51job (NASDAQ:JOBS) is partying like it's 2011. The Shanghai-based provider of online recruitment services posted better-than-expected results for its fiscal fourth quarter after Thursday's market close, delivering its headiest top-line growth in more than six years. This is also the sixth consecutive period of accelerating revenue growth.
The top line clocked in at a record $134 million for the quarter, up 25.6% since the prior year's showing. 51job was only targeting $124 million to $127 million in revenue when it initiated guidance for the period three months ago. It may not be a speedster by the standards of China's other dot-com darlings, but you have to go all the way back to the third quarter of 2011 to find the last time that 51job was growing faster than it did during the final three months of 2017.
Business keeps picking up the pace at 51job.
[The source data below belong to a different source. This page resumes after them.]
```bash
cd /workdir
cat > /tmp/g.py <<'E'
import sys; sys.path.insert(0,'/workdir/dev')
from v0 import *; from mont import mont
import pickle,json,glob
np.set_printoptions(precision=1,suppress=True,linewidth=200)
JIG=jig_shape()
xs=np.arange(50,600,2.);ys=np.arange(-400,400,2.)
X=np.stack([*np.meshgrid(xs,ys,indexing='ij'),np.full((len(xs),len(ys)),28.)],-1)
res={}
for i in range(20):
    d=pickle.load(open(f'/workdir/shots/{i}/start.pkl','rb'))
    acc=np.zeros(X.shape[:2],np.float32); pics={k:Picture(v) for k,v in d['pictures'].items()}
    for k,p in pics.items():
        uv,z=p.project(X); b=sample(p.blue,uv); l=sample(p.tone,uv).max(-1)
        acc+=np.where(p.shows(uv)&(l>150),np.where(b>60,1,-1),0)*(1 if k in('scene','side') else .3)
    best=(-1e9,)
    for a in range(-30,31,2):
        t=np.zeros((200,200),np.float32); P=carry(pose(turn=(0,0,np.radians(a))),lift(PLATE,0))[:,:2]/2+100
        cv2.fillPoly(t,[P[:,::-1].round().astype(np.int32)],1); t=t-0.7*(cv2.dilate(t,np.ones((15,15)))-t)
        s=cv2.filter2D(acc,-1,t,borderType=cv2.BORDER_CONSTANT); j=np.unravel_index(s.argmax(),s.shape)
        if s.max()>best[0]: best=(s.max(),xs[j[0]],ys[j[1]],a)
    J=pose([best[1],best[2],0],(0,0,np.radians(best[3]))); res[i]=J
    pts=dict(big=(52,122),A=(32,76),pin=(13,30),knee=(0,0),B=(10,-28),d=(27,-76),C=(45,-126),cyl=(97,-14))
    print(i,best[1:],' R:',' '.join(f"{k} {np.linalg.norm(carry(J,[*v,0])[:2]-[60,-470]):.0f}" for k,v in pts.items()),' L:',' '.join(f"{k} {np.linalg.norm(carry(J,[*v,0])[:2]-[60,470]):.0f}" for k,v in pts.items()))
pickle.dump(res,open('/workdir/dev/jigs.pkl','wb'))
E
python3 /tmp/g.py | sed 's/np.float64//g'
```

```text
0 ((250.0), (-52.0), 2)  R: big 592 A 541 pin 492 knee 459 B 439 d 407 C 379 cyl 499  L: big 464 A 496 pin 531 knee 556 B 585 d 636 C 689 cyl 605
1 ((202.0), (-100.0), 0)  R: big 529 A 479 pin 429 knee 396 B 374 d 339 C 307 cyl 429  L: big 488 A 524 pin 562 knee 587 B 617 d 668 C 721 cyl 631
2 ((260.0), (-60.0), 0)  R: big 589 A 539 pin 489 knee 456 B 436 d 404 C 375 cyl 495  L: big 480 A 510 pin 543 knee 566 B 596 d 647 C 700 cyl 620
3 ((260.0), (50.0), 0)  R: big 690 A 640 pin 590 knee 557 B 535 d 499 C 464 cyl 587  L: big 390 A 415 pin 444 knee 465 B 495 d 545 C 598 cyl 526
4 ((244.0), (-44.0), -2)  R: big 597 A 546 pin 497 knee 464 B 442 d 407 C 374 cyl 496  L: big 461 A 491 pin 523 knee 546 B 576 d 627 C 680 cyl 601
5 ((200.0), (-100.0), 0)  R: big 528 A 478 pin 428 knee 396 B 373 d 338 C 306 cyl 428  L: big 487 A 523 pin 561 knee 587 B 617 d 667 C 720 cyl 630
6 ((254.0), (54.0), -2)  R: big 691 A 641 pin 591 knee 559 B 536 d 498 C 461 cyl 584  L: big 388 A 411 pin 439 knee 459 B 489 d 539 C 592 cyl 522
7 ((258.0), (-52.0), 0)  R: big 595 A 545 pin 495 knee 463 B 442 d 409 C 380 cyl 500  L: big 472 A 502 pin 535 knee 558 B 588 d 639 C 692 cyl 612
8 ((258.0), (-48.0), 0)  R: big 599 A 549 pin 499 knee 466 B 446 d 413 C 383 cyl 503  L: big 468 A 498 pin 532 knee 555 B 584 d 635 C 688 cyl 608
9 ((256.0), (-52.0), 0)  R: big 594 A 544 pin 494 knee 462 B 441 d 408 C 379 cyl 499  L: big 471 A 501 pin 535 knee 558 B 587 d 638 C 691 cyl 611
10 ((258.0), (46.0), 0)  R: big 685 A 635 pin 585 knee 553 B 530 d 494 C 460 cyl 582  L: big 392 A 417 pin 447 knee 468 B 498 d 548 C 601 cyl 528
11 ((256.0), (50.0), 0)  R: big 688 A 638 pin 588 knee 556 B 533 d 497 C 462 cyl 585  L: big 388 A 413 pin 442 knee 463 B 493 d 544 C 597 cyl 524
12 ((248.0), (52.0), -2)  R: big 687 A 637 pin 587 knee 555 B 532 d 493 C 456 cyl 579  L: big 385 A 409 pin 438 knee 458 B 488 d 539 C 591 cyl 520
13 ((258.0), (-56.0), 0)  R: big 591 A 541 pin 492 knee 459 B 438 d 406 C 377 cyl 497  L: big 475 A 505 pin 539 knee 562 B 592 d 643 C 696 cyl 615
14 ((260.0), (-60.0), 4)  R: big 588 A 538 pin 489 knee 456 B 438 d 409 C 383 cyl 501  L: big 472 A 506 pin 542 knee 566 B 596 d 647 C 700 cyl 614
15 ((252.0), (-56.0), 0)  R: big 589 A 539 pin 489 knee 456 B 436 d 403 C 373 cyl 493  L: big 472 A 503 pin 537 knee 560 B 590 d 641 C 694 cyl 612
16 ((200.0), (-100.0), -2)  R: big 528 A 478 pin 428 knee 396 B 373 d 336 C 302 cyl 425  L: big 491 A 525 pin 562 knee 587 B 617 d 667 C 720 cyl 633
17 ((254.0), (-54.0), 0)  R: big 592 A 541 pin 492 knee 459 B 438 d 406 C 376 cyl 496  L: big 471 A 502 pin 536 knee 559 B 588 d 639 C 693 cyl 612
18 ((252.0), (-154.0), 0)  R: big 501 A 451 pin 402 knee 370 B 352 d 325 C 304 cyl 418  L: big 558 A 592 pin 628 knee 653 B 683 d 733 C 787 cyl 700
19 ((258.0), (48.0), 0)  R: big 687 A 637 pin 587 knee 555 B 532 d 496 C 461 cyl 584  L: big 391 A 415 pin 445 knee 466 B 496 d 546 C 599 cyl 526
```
We've seen the year-over-year revenue gains go from 10.2% during the second quarter of 2016 to 13.3%, 13.6%, 16%, 20.3%, 22.4%, and now 25.6% in subsequent periods. Guidance suggests that things will slow in the near term, but it's hard to argue with overall success.
Getting the job done
Online recruitment services -- 51job's largest business, accounting for 60% of its revenue -- rose 22.6% during the period. Total revenue growth was lifted higher by a 30.4% uptick in its other human resource category.
It's not a surprise to see 51job growing faster than it has in recent financial updates. Top-line gains were held back since the second quarter of 2016 when a value-added tax (VAT) policy change kicked in for 51job. It wasn't until the third quarter of 2017 that we finally started to see accurate year-over-year comparisons. Even with that side note, 51job checking in with its healthiest quarterly -- and annual -- growth since 2011 is encouraging.
The good news doesn't end at the top line. Gross margin continues to expand, helping lead the way to a 51% surge in operating income. 51job's adjusted earnings are clocking in at $0.77 a share, well ahead of the per-share profit of $0.59 to $0.62 that it was modeling in its earlier guidance.
51job's balance sheet is in good shape, closing out 2017 with nearly $1.1 billion in cash and short-term investments. It closed on its $118.9 million purchase of a majority stake in Lagou -- a recruitment website geared to technology and engineering talent in China -- in December, so its cash balance reflects the transaction.
51job's outlook for the new quarter is mixed. It sees an adjusted profit of $0.43 to $0.48 a share on $116 million to $120.7 million in revenue. These goalposts may seem well short of the fourth-quarter's performance, but there's seasonality in this business and the late Lunar New Year holiday in 2018 is only going to make the new period even more challenging. The top-line guidance suggests revenue growth will be north of 30%, 51job's seventh straight period of accelerating revenue growth. Unfortunately for investors the bottom-line outlook falls short of the $0.50 a share it posted in adjusted earnings a year earlier. 51job has historically been conservative in its guidance, but we'll have to see how this all plays out three months from now.